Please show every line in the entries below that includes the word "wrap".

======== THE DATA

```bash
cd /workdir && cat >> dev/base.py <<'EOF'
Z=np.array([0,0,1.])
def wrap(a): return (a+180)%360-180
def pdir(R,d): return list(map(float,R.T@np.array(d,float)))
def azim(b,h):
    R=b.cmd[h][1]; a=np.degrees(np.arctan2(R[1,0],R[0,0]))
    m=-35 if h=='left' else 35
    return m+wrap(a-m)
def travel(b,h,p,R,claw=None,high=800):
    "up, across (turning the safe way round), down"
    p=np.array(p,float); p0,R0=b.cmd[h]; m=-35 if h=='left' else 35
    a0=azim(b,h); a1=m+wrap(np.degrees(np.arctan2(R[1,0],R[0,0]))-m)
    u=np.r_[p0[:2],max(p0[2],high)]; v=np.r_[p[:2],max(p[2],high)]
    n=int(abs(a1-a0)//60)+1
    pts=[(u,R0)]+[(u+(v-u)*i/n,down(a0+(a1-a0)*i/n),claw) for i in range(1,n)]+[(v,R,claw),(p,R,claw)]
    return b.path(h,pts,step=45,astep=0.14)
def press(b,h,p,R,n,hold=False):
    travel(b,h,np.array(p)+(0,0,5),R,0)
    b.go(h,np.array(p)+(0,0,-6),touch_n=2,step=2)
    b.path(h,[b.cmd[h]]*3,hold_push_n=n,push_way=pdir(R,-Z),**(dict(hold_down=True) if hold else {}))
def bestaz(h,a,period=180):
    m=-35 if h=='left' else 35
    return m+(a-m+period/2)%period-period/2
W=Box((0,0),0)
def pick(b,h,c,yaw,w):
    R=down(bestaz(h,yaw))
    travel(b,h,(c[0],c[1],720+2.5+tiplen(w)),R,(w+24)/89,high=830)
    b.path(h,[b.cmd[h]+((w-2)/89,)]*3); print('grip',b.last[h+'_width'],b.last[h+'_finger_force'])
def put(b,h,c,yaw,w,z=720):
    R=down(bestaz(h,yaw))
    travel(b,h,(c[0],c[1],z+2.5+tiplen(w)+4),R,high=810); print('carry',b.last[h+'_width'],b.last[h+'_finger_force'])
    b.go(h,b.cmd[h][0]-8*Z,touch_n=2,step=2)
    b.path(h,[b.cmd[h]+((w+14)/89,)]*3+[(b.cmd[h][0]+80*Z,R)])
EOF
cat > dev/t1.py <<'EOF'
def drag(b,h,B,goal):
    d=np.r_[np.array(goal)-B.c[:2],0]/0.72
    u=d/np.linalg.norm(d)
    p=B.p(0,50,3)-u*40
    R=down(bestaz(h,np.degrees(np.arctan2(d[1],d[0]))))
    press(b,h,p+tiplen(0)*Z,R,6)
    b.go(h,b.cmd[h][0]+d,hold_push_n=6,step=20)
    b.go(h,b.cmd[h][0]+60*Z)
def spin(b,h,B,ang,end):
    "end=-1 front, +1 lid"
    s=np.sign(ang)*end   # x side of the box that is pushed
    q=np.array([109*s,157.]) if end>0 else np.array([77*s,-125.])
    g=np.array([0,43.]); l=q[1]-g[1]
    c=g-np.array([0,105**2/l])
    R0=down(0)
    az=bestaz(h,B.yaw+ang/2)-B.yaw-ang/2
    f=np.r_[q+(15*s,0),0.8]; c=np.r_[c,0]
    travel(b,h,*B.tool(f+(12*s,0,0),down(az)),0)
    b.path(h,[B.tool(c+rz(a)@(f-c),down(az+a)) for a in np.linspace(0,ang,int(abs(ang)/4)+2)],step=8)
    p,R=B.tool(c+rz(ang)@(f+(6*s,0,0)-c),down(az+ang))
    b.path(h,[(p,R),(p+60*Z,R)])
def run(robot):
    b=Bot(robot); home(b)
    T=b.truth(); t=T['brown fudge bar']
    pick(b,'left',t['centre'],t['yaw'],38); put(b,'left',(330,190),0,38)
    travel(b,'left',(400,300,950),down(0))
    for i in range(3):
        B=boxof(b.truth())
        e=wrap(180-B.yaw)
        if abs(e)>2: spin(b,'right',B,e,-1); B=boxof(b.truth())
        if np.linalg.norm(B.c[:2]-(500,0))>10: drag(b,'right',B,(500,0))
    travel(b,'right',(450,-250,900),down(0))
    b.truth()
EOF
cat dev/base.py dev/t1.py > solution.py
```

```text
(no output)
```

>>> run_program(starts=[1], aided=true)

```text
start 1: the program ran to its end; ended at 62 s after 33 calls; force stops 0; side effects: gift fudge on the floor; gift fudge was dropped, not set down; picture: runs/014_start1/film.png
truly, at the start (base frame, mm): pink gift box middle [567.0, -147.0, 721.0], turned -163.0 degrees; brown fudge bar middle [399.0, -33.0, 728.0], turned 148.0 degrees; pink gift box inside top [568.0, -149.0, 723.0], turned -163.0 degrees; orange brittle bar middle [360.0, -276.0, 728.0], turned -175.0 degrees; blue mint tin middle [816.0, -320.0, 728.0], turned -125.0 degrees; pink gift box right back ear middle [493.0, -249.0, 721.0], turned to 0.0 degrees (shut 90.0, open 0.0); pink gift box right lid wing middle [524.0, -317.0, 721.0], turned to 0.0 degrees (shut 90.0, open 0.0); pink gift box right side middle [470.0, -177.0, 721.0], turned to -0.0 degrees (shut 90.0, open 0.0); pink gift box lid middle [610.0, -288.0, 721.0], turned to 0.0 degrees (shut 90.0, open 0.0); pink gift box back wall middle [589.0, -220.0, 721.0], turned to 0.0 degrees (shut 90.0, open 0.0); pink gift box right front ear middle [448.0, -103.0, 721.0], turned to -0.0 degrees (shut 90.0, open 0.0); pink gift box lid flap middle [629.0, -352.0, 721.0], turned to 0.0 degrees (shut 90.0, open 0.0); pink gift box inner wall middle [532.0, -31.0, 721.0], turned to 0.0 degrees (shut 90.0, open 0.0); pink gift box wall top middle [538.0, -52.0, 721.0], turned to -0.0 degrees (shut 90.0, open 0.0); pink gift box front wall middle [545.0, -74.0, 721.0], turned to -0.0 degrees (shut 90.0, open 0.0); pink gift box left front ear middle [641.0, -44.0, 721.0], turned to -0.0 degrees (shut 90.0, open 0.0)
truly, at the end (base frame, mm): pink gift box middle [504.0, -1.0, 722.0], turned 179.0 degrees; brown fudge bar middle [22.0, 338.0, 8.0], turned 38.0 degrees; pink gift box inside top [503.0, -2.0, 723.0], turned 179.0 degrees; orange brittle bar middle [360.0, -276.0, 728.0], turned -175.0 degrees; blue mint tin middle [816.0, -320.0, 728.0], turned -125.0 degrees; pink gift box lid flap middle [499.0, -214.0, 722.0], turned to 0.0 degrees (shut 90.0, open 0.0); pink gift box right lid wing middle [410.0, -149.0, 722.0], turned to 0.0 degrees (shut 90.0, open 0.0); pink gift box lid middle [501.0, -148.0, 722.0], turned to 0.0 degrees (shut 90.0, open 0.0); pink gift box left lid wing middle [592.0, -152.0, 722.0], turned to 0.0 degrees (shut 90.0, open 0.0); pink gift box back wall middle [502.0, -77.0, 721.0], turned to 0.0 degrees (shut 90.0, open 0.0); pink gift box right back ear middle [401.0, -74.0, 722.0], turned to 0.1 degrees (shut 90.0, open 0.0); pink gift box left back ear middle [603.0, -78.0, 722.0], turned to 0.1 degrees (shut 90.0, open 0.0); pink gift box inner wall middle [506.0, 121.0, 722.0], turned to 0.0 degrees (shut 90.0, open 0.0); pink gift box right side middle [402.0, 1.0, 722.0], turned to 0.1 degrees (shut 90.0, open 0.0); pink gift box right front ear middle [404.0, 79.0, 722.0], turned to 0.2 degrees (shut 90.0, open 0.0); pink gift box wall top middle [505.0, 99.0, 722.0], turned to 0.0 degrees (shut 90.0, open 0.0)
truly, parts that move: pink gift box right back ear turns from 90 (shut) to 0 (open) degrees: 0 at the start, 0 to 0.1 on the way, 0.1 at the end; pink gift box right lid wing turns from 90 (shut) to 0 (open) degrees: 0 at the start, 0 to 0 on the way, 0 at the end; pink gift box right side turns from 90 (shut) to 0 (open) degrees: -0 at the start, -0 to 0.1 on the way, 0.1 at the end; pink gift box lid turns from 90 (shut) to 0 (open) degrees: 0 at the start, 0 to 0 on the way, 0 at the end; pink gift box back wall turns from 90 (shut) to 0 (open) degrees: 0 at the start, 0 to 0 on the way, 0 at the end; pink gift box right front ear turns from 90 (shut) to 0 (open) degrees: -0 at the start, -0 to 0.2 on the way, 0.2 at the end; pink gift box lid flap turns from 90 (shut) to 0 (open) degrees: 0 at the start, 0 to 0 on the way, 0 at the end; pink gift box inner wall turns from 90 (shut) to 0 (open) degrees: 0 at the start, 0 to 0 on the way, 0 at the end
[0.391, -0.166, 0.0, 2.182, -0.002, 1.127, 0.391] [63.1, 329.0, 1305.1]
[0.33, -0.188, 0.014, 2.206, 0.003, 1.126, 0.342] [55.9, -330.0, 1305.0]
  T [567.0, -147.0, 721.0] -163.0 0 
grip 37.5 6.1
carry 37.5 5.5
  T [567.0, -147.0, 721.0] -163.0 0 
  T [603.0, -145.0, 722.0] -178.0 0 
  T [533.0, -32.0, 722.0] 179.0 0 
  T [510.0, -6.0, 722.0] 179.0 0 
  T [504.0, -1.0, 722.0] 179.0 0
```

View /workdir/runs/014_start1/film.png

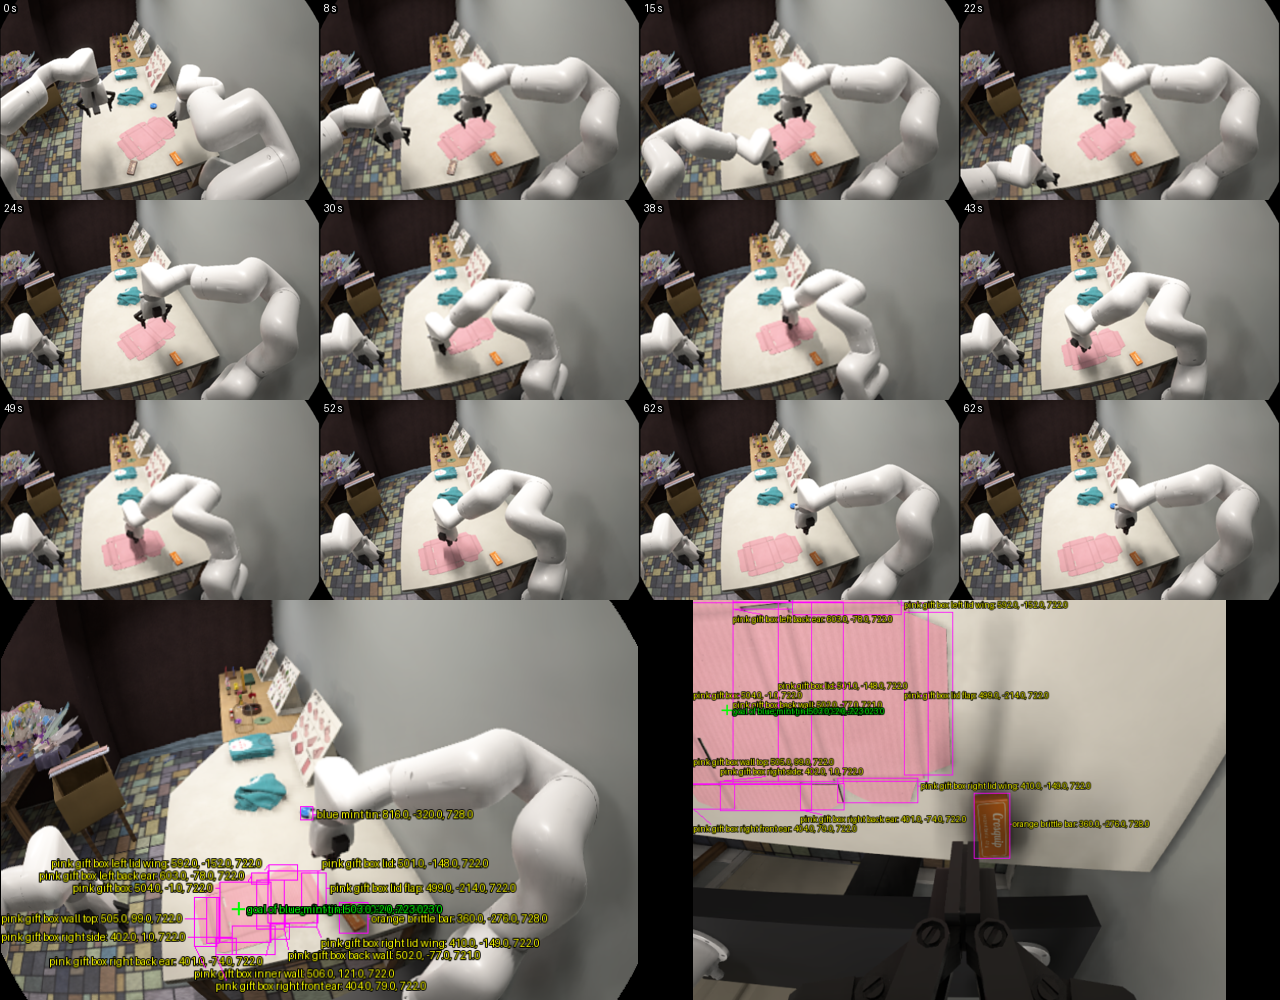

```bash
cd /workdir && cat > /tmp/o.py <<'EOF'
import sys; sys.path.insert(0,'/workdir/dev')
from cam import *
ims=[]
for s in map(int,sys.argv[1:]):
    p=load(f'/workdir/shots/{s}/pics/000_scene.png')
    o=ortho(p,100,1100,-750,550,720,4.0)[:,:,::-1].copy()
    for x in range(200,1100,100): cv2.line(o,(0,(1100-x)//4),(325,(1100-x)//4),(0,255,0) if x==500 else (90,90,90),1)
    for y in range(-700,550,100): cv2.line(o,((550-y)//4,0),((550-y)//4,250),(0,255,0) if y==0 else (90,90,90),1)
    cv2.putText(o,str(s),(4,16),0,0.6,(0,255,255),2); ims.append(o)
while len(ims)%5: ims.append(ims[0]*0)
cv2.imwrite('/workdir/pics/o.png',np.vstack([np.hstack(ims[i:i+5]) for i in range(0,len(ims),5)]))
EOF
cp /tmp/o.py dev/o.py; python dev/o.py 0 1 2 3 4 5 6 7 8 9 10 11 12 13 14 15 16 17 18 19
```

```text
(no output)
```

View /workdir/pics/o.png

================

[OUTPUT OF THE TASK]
def wrap(a): return (a+180)%360-180
    return m+wrap(a-m)
    a0=azim(b,h); a1=m+wrap(np.degrees(np.arctan2(R[1,0],R[0,0]))-m)
        e=wrap(180-B.yaw)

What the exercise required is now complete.